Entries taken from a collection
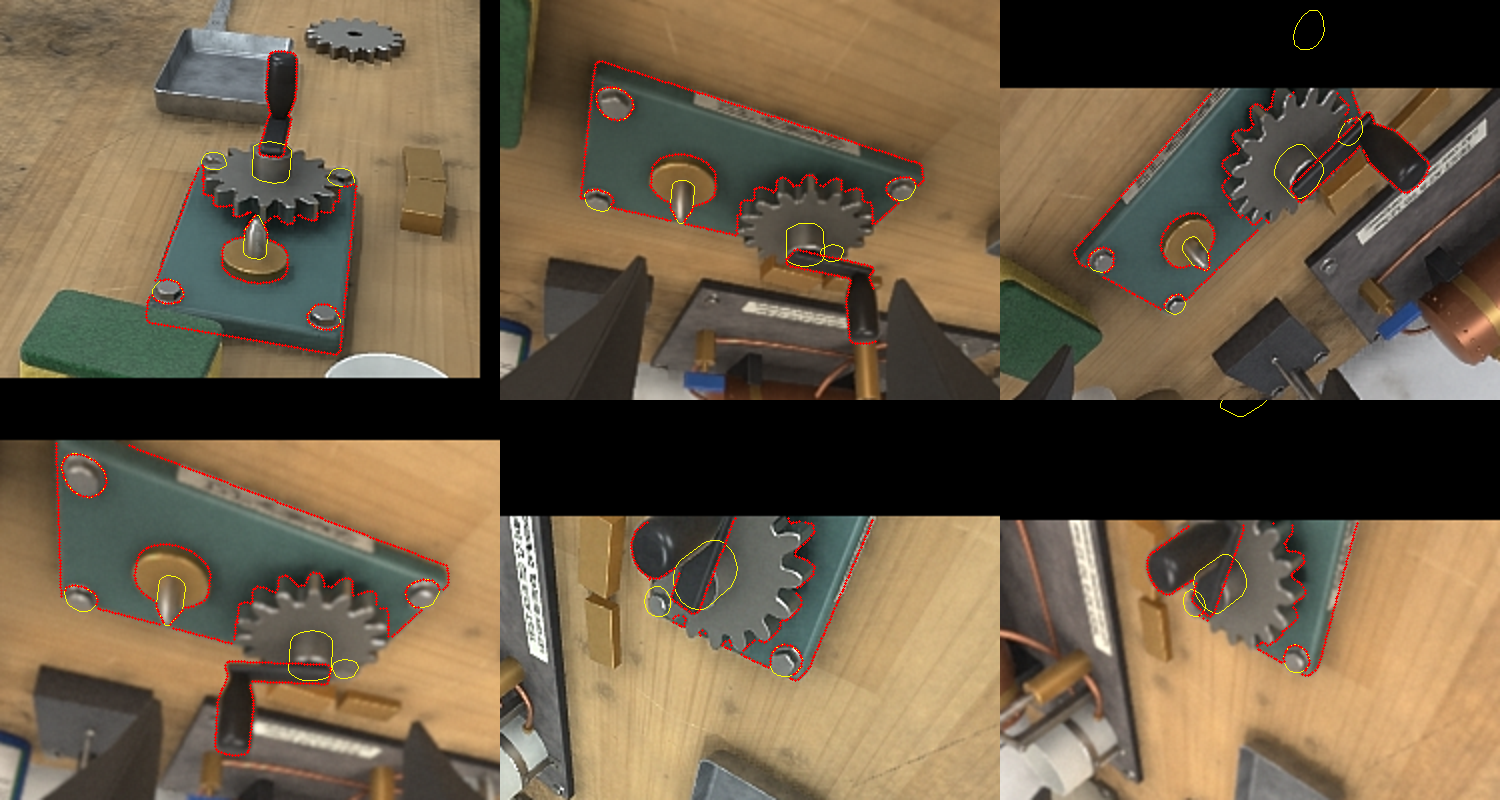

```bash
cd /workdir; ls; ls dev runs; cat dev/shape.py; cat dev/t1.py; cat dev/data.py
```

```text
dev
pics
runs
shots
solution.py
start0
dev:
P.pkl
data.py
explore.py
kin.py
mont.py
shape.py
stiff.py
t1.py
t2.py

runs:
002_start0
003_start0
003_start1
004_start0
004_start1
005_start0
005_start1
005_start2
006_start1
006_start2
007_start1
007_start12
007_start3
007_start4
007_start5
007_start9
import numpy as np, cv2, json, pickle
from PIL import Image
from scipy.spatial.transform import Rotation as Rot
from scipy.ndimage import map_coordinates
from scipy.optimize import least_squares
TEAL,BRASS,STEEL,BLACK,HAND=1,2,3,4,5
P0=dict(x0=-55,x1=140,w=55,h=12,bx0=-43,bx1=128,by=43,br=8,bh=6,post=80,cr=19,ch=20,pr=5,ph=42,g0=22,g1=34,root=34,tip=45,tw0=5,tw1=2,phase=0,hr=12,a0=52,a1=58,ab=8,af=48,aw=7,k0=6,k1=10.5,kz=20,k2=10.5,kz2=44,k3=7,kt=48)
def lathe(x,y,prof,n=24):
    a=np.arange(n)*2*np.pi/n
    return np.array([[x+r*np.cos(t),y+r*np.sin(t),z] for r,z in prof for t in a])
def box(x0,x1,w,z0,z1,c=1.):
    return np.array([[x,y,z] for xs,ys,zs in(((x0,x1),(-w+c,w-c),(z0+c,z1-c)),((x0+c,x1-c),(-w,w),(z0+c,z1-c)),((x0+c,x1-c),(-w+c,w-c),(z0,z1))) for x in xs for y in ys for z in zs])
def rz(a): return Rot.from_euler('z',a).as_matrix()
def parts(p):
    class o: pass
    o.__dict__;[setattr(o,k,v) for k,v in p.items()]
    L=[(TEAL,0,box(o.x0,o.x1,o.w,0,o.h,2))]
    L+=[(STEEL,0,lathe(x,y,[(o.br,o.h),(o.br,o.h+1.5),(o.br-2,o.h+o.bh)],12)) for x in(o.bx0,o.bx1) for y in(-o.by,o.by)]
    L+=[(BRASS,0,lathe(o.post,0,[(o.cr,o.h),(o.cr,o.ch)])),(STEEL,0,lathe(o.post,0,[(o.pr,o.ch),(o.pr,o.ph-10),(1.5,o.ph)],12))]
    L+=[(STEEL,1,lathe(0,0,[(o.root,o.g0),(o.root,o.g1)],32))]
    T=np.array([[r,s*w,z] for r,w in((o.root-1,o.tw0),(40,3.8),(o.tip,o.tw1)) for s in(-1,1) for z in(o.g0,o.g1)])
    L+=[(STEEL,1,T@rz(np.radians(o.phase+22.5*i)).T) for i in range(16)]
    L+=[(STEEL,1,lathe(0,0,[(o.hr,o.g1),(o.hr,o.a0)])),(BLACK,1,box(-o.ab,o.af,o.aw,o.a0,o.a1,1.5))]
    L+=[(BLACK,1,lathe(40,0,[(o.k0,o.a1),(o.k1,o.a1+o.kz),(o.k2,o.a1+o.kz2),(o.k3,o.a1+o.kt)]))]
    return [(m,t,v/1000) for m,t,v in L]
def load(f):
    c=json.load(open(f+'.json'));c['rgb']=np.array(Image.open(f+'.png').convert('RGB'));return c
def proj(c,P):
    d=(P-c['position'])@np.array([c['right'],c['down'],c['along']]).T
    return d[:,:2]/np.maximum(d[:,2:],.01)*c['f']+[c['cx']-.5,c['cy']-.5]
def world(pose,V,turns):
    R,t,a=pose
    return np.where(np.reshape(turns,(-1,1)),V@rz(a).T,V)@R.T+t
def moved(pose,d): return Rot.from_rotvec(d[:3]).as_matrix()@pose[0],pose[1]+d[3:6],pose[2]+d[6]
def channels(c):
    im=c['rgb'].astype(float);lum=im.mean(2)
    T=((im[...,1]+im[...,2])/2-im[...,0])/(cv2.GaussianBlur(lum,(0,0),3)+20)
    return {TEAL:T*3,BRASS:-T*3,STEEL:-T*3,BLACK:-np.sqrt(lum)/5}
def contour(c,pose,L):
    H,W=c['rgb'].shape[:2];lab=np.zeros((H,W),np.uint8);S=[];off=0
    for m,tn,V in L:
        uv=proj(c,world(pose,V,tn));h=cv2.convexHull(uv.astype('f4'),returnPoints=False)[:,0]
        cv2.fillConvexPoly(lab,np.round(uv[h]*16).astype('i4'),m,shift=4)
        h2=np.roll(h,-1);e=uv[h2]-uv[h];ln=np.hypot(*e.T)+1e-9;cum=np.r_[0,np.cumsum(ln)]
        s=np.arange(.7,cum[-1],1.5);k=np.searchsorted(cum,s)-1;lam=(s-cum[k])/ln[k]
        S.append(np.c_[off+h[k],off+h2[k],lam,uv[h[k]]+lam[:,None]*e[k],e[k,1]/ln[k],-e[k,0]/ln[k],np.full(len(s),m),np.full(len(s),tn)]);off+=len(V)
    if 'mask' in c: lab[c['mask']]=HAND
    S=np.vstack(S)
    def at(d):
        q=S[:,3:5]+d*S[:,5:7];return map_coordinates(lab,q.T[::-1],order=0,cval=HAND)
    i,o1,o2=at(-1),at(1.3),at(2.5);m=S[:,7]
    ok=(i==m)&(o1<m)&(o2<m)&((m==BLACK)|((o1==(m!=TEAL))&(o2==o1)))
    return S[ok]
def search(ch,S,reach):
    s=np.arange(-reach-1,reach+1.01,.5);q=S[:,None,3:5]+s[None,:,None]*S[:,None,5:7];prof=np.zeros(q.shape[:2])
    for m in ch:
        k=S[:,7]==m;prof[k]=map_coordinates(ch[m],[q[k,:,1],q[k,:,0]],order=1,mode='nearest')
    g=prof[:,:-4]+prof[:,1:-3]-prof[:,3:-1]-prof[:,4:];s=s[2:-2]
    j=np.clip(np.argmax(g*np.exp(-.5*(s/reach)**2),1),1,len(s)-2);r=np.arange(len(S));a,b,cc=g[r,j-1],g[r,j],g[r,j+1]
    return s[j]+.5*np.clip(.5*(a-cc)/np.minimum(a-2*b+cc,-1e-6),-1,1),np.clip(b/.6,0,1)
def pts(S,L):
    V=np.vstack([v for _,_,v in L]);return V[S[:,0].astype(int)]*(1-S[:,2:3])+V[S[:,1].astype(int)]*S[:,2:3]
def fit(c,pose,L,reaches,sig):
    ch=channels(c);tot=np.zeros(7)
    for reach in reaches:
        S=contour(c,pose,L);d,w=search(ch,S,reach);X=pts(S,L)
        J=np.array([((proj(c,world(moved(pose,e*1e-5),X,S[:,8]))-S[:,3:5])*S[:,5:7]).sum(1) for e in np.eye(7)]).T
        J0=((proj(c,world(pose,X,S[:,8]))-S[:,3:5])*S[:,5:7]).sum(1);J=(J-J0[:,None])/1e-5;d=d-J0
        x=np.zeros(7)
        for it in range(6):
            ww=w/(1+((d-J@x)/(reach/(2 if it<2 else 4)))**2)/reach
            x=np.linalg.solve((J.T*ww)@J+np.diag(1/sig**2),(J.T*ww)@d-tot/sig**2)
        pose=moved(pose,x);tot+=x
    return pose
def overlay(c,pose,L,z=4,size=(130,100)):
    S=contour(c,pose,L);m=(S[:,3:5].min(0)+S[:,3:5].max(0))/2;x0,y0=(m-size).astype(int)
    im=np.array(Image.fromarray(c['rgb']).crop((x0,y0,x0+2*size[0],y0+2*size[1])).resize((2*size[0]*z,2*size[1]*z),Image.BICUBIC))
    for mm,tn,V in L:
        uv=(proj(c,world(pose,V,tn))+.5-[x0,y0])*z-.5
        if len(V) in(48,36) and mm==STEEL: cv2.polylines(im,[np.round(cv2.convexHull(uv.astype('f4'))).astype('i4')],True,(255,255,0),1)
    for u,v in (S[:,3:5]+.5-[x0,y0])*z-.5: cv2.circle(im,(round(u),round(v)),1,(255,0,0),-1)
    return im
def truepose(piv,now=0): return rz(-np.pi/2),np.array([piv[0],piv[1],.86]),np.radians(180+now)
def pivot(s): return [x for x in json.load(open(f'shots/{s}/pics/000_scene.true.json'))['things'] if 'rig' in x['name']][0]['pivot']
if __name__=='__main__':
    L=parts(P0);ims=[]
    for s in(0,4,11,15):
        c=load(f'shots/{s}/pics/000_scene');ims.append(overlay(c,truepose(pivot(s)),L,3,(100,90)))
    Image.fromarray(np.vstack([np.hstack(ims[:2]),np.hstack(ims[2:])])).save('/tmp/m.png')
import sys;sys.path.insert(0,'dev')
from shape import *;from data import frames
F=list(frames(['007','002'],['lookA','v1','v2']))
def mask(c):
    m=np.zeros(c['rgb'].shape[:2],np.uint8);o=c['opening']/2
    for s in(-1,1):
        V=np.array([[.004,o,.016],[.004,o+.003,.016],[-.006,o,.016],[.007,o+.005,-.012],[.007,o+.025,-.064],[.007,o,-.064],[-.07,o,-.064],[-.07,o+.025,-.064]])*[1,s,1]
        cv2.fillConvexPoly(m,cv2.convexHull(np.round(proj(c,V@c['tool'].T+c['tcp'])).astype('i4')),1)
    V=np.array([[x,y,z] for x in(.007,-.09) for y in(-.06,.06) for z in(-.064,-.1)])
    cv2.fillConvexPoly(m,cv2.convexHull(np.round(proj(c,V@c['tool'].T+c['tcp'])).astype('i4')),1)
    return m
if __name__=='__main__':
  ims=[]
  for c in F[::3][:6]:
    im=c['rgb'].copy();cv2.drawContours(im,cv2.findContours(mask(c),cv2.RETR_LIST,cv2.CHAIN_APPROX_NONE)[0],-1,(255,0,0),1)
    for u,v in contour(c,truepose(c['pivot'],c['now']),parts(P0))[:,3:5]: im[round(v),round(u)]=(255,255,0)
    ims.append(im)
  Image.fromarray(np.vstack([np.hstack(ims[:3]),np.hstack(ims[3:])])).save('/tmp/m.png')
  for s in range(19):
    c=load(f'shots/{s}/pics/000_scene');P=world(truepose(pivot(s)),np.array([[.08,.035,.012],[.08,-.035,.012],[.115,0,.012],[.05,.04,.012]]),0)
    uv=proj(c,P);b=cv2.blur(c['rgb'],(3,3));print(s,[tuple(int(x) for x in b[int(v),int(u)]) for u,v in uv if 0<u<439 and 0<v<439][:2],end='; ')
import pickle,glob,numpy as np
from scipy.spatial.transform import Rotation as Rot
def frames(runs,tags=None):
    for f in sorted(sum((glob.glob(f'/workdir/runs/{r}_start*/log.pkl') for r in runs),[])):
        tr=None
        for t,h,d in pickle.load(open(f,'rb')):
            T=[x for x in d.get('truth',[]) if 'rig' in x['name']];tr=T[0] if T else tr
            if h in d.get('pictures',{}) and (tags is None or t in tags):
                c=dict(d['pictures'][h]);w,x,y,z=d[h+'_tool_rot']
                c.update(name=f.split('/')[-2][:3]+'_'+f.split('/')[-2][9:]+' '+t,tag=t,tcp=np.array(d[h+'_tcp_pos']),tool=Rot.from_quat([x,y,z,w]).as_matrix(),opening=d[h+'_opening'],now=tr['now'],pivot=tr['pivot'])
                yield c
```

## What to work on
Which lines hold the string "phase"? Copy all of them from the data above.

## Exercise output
P0=dict(x0=-55,x1=140,w=55,h=12,bx0=-43,bx1=128,by=43,br=8,bh=6,post=80,cr=19,ch=20,pr=5,ph=42,g0=22,g1=34,root=34,tip=45,tw0=5,tw1=2,phase=0,hr=12,a0=52,a1=58,ab=8,af=48,aw=7,k0=6,k1=10.5,kz=20,k2=10.5,kz2=44,k3=7,kt=48)
    L+=[(STEEL,1,T@rz(np.radians(o.phase+22.5*i)).T) for i in range(16)]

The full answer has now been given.